Production of vegetables for fresh consumption in arid regions usually takes place in greenhouses with evaporative cooling during the warm months of the year. In this period, water use for cooling easily exceeds irrigation water use. The purpose of this paper is to investigate how far water use for evaporative cooling can be lowered by adapting design elements of the greenhouse and the evaporative cooling system. In a greenhouse trial in a desert environment, in Riyadh (KSA), two different greenhouses: one traditional and one modified, both equipped with a pad and fan system, have been compared in terms of productivity and water use with main focus on water use for cooling. The modified greenhouse design resulted in about 14% higher fresh weight production and more than 40% water saving was achieved on evaporative cooling. The climate and water use data recorded during the trial were used to validate a greenhouse climate simulation model including pad and fan cooling. Then, we used the validated model in a scenario study and we quantified the effect of each one of three design elements on use of cooling water. It was shown that the extracted air temperature has a major influence on water use for cooling. Increasing the extracted air temperature with 4 K resulted in about 27% saving in water use for cooling. The latter was done by repositioning of the exhaust fans in order to take advantage of the vertical air temperature gradient in the greenhouse. Additionally, a 5% higher cooling efficiency of the pad wall could yield an extra 12% water saving for evaporative cooling. Finally, the greenhouse cover-to-ground area ratio was also found to affect the water use for cooling. In summary, we have shown that there is much scope for saving on water use for evaporative cooling by improving design of greenhouses and of the cooling system, and that a good greenhouse climate model can be a useful tool in this process.

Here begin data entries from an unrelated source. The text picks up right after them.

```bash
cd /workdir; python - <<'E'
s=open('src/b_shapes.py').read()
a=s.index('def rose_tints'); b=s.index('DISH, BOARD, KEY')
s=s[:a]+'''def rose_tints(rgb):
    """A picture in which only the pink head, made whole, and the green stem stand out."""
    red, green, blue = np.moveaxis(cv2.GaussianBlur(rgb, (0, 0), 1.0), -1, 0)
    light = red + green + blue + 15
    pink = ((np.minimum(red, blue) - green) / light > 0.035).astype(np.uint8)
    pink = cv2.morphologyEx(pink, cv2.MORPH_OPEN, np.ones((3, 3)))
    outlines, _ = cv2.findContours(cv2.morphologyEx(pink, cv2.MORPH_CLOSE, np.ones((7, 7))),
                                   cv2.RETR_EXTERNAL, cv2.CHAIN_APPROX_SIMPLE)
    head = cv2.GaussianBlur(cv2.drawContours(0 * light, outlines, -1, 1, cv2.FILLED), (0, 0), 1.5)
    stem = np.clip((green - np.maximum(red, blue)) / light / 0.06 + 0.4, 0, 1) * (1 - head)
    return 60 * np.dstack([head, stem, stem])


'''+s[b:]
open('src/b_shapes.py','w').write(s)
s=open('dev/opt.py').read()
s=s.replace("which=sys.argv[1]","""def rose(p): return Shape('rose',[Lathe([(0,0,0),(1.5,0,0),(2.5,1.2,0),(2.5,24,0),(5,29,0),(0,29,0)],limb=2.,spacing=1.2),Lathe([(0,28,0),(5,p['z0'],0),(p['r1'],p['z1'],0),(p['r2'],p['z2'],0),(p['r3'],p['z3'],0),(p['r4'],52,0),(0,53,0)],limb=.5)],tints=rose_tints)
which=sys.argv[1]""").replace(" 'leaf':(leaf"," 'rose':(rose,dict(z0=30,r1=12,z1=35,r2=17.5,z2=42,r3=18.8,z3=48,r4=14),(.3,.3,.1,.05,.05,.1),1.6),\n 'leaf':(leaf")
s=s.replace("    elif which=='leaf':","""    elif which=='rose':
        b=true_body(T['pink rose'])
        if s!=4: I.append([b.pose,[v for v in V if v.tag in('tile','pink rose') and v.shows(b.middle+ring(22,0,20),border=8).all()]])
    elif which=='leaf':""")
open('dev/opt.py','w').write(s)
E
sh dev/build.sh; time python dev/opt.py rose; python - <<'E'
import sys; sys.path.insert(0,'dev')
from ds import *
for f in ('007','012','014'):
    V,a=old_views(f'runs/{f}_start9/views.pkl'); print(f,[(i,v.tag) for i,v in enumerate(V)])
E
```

The findings of the current research provide clear guidelines for the construction of more water efficient evaporatively cooled greenhouses.

Suggested Citation

  • Tsafaras, I. & Campen, J.B. & Stanghellini, C. & de Zwart, H.F. & Voogt, W. & Scheffers, K. & Harbi, A. Al & Assaf, K. Al, 2021. "Intelligent greenhouse design decreases water use for evaporative cooling in arid regions," Agricultural Water Management, Elsevier, vol. 250(C).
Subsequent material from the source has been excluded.